Puis viendra, pardon vient, l’IA. Mais j’ai la confiance, ou la faiblesse, de croire que l’humain honnête et expérimenté sera toujours reconnu à sa juste valeur, par moment et par certains. Et j’ai mon petit réseau de collègues passionnés, aux profils différents, avec lesquels j’échange.

LA RENCONTRE

Ce constat fait, sous mon propre regard oldschool bien évidemment, revenons-en à mon cher escaladeur de youtube, Jocelyn de Pasdedoigtpasde7a.
On trouve désormais beaucoup de chaînes youtube produites par des escaladeurs. Avec Instagram, elles sont la vitrine et le témoin de cette nouvelle ère. J’interviens sur ces réseaux sociaux de manière minimaliste et timide (par rapport à ce qui se fait désormais). La plupart de ces chaines sont inintéressantes pour moi, certes je suis forcément exigeant sur les sujets abordés. Trop d’accent mis sur l’apparence, les mimiques. Du contenu annoncé, qui est effectivement du contenu mais du “contenu de divertissement”. Alors que pour moi contenu signifie partage de connaissances, d’expérience et de réflexion.
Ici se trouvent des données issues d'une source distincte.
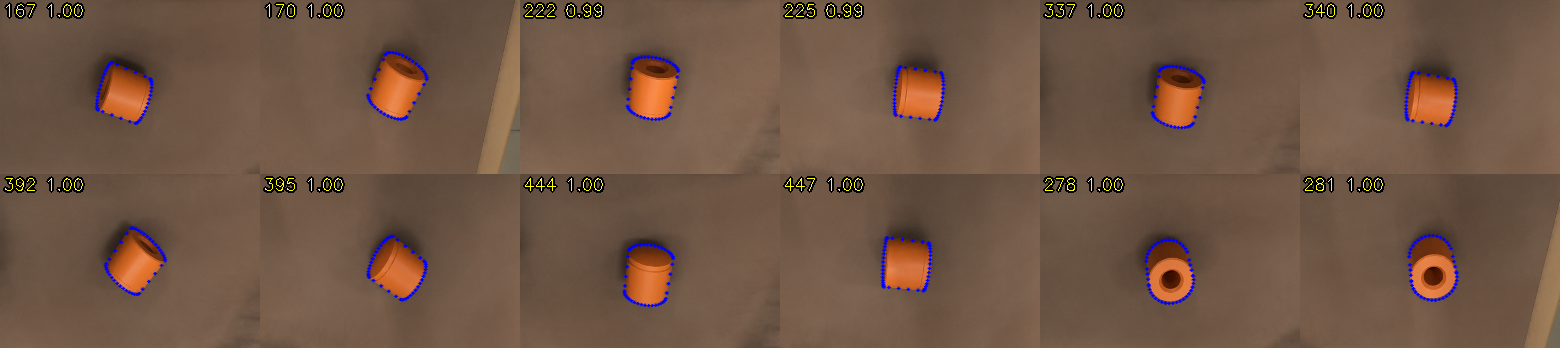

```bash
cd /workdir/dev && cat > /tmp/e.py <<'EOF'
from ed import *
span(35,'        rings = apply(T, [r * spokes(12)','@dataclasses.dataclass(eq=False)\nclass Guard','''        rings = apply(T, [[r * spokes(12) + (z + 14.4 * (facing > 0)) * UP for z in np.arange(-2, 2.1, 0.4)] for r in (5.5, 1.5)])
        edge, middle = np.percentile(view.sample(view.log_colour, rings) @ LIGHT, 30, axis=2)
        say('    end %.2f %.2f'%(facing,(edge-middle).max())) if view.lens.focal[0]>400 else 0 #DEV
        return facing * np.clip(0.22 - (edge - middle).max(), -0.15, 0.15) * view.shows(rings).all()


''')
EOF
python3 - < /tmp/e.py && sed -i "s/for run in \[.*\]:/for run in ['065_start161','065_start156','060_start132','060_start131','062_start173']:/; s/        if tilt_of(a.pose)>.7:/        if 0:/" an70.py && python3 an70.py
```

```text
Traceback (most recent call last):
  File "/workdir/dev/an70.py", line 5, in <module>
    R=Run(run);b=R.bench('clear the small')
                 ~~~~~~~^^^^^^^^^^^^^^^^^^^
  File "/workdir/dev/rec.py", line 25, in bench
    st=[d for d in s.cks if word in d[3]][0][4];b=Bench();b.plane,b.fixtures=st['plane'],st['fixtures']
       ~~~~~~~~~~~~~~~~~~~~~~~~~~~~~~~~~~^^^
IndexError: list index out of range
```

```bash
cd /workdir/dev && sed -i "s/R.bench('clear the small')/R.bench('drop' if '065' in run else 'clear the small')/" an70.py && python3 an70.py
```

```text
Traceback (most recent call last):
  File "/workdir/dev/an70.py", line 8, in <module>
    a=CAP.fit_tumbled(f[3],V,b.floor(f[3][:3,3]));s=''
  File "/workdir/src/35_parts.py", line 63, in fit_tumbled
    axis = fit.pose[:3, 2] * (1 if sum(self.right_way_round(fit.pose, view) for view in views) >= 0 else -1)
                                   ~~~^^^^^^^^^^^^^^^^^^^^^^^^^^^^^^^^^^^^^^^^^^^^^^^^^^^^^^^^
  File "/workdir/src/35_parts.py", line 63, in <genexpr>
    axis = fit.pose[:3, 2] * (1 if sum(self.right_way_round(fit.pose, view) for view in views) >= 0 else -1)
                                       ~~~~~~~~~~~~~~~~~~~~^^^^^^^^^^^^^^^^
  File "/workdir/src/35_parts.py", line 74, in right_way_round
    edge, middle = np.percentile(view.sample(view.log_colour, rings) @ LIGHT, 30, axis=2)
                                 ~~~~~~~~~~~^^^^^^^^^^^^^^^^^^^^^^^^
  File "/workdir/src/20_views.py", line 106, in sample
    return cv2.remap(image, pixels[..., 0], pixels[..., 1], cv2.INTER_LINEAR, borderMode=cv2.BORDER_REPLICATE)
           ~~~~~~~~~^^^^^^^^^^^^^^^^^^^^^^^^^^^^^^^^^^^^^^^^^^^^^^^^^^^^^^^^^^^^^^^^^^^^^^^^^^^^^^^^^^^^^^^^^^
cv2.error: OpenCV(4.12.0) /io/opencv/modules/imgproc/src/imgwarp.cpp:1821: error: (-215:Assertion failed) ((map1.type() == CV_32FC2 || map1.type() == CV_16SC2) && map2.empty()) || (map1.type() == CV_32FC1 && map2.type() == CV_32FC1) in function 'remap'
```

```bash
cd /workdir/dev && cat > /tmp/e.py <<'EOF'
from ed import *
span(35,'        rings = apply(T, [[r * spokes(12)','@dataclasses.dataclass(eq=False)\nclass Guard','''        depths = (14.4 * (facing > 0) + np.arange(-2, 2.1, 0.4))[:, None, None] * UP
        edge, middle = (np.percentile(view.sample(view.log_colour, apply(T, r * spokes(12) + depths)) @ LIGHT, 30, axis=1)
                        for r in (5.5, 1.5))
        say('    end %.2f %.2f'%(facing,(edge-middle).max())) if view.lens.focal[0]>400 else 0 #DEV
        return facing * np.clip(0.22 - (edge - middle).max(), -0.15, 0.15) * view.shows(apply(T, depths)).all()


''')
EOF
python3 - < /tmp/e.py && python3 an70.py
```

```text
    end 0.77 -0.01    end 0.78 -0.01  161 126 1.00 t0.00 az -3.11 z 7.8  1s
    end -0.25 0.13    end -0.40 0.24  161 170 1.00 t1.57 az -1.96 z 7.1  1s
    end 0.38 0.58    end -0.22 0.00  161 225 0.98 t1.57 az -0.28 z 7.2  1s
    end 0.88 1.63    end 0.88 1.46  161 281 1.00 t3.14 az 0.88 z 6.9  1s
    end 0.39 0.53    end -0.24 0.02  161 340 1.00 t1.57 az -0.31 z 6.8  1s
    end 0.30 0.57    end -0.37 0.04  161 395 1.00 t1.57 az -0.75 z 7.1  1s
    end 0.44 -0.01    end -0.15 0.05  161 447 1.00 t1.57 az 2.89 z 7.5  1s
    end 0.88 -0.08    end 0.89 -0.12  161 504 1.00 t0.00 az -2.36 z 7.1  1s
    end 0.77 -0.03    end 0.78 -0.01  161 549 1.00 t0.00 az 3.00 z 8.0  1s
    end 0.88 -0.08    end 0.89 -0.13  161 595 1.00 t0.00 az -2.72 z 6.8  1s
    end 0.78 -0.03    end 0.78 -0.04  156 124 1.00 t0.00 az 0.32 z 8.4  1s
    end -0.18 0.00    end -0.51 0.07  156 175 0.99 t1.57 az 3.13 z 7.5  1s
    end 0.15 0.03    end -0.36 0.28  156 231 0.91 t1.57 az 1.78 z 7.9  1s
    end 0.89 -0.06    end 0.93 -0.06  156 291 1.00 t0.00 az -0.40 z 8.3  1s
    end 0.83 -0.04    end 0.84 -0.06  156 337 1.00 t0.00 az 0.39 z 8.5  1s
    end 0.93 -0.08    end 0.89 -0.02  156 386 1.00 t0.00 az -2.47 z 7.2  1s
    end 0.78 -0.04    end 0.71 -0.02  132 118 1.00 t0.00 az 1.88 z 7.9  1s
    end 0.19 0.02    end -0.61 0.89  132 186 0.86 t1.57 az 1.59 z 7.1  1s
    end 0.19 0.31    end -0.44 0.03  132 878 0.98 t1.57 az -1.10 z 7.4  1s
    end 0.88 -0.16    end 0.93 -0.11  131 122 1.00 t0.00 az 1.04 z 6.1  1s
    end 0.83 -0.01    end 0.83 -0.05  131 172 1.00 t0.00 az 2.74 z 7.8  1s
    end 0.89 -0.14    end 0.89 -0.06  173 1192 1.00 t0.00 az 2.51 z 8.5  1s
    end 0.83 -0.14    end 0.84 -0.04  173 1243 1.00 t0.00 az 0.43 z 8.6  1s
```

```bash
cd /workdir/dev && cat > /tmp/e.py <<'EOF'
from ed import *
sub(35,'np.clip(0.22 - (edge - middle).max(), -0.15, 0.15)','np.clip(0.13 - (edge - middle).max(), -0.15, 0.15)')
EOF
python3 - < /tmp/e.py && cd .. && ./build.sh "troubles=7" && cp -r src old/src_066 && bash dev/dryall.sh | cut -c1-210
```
Et parfois aussi malheureusement du contenu faux, dangereux, ou mensonger…
Mais comme expliqué plus haut, je ne veux pas rester en réaction par rapport à toutes ces nouveautés. Vu ma position professionnelle, cela n’aurait pas de sens. Comment faire ?

Comme souvent faire confiance aux hasards de la vie, les opportunités. Jocelyn m’a contacté pour me demander la permission d’utiliser l’un de mes articles pour cette vidéo consacrée aux blessures et douleurs aux doigts. J’ai regardé certaines de ces vidéos, on a échangé. J’ai vu (sur youtube), écouté (au téléphone), et lu (par email) sa démarche et j’ai apprécié l’humilité, l’envie d’apprendre et de comprendre, le processus de formation qu’il a suivi. Restant pour autant curieux et interloqué sur pourquoi un gars habitant dans le nord de la France, ne touchant quasiment jamais un bout de caillou, pouvait avoir le culot de se lancer dans une chaine consacrée à l’escalade ?
J’ai dû certainement l’intriguer également. Et cela doit perdurer, il faudrait lui demander !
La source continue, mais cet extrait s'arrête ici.